話を戻しまして日本人にとっての最適な睡眠時間についてですが、表1は睡眠時間と死亡率を示しました図です。睡眠時間が長い人でも短い人でも7時間の人に比べると死亡しやすいことがわかります。4.4時間未満では、男性で1.62倍、女性で1.60倍、反対に9.5時間以上の場合では男性で1.73倍、女性で1.92倍となっております。

また平成16年版 厚生労働白書から脳・心臓疾患の認定基準に関する専門検討会「脳・心臓疾患の認定基準に関する専門検討会報告書」によると睡眠時間が6時間未満では狭心症や心筋梗塞の有病率が上昇、5時間以下では脳・心臓疾患の発症率が上昇、4時間以下では冠動脈性心疾患による死亡率が睡眠時間7時間以上8時間未満の者の約2倍となるなど、睡眠時間1日4~6時間以下の睡眠不足状態が長期間にわたると脳・心臓疾患の有病率や死亡率が高まるとする報告もありました。

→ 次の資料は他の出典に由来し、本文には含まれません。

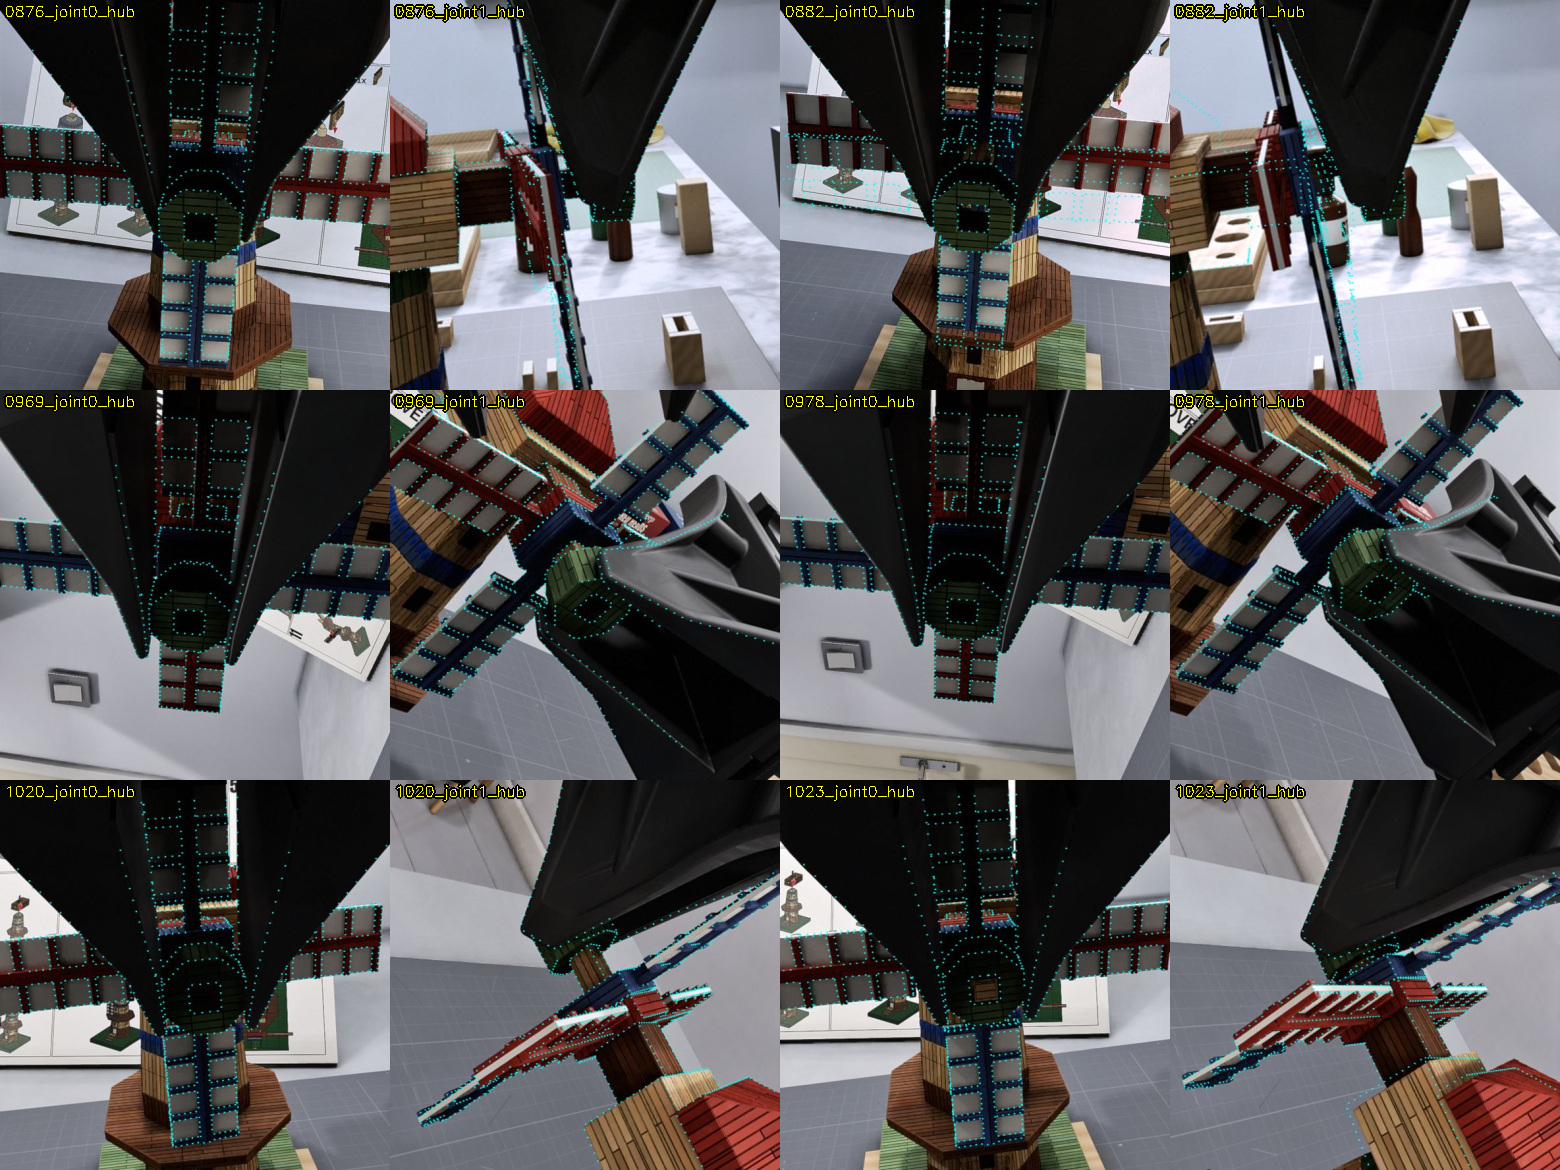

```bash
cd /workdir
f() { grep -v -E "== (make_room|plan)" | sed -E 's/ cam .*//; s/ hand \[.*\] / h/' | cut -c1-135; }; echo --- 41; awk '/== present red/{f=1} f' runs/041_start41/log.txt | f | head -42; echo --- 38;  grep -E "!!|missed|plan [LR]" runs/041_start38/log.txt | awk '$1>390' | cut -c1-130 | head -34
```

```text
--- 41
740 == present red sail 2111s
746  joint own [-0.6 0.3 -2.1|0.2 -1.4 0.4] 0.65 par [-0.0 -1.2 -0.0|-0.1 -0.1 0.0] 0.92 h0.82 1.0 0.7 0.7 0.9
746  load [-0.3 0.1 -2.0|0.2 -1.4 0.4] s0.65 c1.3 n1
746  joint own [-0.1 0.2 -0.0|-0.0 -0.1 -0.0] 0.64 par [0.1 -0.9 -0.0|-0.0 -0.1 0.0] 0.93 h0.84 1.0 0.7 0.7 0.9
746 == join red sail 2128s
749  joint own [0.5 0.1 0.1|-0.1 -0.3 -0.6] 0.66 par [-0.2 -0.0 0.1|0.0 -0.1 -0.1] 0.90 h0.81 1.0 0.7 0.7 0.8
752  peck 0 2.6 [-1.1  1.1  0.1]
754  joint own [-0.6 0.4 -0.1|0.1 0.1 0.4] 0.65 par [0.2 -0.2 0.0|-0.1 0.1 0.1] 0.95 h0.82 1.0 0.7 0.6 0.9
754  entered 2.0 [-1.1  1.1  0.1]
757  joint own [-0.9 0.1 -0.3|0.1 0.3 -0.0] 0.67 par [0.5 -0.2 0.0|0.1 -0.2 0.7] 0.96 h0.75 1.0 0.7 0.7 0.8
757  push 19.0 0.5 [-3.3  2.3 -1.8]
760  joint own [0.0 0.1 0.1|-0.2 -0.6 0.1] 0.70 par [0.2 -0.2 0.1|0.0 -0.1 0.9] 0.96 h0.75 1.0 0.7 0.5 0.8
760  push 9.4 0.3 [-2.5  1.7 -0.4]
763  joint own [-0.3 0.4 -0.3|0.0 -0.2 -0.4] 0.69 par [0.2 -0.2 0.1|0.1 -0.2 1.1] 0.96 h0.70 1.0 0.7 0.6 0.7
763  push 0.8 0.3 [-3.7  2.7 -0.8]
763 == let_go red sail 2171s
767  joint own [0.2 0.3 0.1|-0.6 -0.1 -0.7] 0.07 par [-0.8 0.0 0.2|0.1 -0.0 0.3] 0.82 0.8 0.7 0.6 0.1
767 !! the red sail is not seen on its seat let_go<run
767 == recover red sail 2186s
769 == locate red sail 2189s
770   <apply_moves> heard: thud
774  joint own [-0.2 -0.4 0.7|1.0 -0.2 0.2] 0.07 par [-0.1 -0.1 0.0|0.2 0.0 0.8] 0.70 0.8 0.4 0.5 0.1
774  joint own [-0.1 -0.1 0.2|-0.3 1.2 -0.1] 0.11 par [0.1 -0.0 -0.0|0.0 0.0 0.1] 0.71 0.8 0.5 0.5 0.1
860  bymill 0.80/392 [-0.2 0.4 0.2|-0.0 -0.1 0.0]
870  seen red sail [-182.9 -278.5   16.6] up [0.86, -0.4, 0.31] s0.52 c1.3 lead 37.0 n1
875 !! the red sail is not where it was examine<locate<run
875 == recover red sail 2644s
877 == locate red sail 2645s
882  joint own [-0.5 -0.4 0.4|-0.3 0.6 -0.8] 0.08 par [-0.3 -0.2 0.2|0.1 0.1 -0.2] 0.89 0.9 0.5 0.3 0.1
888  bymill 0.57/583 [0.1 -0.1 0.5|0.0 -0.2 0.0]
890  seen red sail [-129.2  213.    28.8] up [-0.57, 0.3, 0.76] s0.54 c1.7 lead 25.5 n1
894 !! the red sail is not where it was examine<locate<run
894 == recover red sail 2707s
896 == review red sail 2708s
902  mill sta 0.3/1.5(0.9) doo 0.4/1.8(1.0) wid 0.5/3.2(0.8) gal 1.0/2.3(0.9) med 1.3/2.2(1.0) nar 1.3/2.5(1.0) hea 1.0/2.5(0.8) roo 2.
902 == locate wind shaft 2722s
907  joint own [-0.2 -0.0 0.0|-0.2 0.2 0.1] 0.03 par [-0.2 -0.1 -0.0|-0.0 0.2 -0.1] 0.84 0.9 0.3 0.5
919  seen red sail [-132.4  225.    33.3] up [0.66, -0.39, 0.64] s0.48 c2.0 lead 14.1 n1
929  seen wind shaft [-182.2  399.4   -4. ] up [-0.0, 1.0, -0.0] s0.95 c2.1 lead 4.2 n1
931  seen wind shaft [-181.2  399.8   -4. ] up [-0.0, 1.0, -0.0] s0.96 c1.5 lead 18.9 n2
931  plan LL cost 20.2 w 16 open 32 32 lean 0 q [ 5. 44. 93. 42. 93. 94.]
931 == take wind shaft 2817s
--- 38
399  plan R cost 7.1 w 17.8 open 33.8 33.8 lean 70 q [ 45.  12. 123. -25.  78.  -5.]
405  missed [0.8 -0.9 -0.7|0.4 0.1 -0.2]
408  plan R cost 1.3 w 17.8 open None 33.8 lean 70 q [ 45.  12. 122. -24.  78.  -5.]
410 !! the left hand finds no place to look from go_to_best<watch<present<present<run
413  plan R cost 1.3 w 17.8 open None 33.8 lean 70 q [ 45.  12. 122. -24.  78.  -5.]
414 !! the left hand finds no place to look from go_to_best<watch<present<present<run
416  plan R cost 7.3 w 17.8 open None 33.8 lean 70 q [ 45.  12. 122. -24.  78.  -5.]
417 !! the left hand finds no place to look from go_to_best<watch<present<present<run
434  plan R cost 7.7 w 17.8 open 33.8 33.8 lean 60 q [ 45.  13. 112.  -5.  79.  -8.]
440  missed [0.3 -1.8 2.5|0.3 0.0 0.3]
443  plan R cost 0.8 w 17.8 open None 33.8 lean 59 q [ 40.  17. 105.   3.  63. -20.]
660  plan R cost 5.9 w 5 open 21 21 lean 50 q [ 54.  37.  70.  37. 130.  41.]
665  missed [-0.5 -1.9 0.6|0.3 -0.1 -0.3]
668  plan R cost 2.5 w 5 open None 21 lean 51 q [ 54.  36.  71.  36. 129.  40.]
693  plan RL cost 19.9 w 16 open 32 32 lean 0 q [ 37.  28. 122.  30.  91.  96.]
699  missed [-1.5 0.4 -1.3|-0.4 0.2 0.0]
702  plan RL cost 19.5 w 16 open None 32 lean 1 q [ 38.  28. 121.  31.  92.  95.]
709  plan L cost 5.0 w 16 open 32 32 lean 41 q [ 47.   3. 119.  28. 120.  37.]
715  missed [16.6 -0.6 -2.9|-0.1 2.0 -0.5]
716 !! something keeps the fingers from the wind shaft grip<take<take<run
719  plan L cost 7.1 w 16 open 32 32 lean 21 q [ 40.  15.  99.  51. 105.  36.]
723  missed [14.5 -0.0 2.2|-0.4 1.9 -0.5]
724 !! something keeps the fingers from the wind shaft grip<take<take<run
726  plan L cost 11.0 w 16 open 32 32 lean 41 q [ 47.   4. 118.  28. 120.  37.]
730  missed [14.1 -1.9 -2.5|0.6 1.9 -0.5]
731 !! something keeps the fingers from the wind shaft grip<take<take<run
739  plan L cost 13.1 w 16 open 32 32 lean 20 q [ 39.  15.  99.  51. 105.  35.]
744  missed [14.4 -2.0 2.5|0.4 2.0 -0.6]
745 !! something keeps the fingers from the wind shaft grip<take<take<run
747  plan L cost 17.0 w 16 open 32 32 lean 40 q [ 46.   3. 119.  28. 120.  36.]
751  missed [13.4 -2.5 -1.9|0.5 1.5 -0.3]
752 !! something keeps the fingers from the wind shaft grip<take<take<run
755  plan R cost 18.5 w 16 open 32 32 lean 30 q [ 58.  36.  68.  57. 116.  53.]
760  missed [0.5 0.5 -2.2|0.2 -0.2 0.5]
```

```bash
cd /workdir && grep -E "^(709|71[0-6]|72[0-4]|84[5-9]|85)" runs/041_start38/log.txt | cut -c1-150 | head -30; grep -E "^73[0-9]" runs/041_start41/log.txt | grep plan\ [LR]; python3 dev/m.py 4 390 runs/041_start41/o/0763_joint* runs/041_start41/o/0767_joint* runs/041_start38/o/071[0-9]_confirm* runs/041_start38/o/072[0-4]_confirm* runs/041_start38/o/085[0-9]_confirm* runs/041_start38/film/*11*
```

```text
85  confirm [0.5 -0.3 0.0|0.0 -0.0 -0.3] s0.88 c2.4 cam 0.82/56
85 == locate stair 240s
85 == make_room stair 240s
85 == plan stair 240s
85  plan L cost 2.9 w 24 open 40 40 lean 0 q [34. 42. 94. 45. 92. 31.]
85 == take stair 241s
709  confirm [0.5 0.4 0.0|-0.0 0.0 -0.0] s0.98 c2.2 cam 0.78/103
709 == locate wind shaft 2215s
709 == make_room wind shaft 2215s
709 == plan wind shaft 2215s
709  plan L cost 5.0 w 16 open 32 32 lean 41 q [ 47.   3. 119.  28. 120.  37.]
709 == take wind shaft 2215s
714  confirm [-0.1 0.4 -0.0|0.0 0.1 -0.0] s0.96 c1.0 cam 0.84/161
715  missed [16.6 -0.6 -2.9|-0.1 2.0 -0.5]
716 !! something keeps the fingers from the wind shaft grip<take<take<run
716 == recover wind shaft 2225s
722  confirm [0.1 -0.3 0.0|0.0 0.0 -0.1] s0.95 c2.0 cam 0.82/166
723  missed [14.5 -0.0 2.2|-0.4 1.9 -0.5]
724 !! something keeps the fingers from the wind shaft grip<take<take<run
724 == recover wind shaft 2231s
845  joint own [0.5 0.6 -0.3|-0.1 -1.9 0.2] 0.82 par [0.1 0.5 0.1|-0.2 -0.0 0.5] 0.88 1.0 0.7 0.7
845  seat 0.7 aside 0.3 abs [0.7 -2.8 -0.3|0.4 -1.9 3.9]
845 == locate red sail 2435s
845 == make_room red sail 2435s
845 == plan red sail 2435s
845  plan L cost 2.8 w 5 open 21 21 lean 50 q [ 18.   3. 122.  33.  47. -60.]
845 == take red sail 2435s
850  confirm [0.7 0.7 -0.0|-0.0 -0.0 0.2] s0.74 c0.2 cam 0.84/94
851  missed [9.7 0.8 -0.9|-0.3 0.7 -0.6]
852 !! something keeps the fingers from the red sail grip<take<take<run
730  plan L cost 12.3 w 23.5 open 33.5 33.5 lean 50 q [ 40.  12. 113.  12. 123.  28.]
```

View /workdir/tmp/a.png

つまり、短くても長くても死亡率、循環器系の病気の発症率が上昇するため7時間が最適な睡眠時間と言えるでしょう。またショートスリーパーの人は人口の約1%でほとんどいないため真似はしないで下さい。健康状態や生活の質、寿命などに多大な影響を及ぼすだけでなく、気分が落ち込んだり体重が増えたり、脳卒中や糖尿病のリスクが高くなったりといった数々の問題を生じますから。